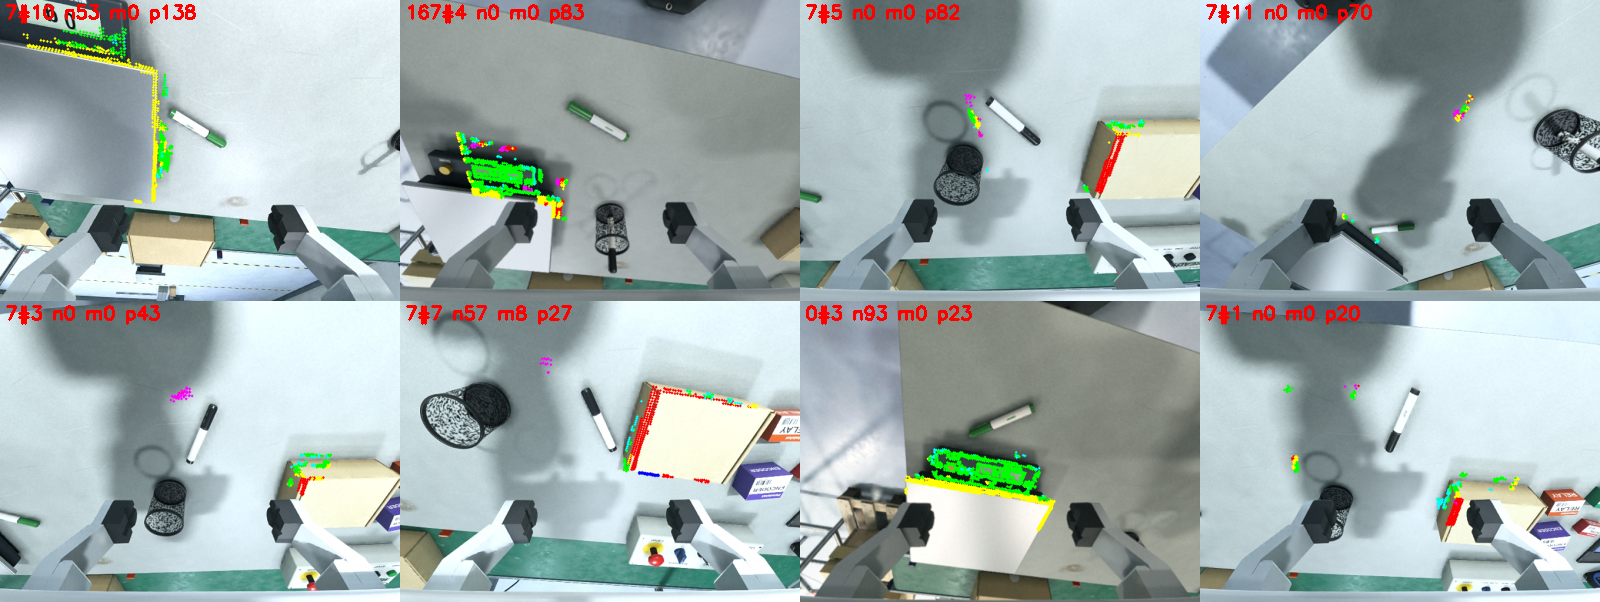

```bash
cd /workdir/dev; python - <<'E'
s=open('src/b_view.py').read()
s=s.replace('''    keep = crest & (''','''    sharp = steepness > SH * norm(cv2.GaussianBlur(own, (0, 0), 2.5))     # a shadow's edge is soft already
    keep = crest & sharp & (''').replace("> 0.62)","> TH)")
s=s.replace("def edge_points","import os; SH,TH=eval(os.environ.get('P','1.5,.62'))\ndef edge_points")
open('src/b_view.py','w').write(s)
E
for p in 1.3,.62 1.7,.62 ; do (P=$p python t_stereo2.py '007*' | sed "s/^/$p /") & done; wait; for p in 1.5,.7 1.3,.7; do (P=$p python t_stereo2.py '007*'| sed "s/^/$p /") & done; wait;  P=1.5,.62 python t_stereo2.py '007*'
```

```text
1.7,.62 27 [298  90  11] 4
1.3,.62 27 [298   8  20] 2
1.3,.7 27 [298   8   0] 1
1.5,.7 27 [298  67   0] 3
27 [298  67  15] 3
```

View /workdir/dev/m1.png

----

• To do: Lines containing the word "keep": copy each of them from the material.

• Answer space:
s=s.replace('''    keep = crest & (''','''    sharp = steepness > SH * norm(cv2.GaussianBlur(own, (0, 0), 2.5))     # a shadow's edge is soft already
    keep = crest & sharp & (''').replace("> 0.62)","> TH)")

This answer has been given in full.